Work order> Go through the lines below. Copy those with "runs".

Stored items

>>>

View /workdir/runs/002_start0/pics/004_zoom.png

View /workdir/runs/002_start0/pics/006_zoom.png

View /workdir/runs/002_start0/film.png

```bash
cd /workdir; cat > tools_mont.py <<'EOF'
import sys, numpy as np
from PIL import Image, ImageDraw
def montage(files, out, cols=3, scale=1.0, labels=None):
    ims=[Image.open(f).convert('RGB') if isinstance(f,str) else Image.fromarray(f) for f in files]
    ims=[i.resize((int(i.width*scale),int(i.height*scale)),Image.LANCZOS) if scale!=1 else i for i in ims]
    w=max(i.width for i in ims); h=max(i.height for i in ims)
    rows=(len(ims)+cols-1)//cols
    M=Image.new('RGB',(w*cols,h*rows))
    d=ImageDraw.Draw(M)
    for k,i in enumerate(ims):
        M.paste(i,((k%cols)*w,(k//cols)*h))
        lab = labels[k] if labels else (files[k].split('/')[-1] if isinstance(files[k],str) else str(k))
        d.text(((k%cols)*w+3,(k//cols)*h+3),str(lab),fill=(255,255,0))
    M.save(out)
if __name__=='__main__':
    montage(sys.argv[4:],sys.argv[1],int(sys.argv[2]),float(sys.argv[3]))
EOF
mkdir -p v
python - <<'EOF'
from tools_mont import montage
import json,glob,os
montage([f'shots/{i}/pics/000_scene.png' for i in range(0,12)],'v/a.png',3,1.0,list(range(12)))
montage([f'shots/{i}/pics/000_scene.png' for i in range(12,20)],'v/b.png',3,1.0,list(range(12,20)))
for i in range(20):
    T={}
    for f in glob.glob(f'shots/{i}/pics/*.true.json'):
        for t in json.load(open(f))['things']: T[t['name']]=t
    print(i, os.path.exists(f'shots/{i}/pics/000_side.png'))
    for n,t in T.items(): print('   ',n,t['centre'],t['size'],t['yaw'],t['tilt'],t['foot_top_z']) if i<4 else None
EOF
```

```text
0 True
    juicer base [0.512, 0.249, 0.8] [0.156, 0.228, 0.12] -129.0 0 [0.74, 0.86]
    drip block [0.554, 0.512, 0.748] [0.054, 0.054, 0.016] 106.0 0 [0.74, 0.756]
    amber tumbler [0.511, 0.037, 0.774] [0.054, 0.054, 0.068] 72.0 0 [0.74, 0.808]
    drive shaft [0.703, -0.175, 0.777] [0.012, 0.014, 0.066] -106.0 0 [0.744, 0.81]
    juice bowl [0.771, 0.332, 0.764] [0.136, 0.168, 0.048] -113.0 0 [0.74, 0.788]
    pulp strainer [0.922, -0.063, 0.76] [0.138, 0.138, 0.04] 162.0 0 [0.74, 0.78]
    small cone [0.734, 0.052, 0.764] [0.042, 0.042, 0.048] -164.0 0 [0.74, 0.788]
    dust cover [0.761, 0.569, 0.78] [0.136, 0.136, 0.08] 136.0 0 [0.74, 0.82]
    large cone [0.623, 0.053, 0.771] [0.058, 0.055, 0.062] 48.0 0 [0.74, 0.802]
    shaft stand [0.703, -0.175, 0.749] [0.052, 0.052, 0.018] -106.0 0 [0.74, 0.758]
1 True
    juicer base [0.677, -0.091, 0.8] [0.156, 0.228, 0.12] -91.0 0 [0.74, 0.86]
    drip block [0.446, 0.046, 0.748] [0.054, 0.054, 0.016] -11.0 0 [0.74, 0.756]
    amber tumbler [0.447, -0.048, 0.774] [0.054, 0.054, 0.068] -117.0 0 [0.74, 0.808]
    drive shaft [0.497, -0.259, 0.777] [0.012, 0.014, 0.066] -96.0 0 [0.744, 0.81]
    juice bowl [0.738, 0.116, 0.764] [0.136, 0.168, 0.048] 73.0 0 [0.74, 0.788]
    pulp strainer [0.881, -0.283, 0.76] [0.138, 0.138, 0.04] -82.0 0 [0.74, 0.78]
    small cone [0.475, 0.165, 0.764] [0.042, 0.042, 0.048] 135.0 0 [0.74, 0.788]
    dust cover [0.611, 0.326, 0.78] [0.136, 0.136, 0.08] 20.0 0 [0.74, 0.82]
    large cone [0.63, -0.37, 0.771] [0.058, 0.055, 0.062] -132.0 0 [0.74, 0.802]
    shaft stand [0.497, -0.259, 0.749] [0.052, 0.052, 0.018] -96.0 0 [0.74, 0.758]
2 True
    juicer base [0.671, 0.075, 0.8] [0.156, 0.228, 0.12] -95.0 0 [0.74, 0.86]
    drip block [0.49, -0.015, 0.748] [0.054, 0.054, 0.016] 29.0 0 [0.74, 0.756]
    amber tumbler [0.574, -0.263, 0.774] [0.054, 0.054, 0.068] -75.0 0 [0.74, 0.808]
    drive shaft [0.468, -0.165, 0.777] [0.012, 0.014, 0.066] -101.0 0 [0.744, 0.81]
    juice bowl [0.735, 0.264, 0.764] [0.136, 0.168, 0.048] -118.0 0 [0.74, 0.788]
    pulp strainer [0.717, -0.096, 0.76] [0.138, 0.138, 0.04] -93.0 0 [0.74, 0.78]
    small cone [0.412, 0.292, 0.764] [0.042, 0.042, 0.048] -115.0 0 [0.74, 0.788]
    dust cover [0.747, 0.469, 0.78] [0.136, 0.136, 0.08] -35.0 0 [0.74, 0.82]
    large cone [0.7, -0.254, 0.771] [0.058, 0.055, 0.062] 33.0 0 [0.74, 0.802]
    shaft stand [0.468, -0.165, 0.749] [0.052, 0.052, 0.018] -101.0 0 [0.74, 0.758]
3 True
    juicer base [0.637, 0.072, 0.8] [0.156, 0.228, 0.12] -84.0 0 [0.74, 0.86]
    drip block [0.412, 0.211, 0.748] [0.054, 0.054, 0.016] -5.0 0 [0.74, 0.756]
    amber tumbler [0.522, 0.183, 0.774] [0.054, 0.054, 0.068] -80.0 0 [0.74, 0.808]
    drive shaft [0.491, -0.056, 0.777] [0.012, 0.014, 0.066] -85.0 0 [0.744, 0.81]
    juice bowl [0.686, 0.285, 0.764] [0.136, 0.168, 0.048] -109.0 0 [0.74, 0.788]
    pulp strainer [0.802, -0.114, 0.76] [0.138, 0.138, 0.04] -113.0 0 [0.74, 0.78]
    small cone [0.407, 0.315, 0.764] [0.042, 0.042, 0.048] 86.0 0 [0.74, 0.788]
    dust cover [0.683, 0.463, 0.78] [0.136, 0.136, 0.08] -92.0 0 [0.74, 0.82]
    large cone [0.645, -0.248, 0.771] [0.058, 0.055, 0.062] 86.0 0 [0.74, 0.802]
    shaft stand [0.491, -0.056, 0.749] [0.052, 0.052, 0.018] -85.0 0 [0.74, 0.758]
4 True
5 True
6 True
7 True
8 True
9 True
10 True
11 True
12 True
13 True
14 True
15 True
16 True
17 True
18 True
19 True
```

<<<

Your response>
View /workdir/runs/002_start0/pics/004_zoom.png
View /workdir/runs/002_start0/pics/006_zoom.png
View /workdir/runs/002_start0/film.png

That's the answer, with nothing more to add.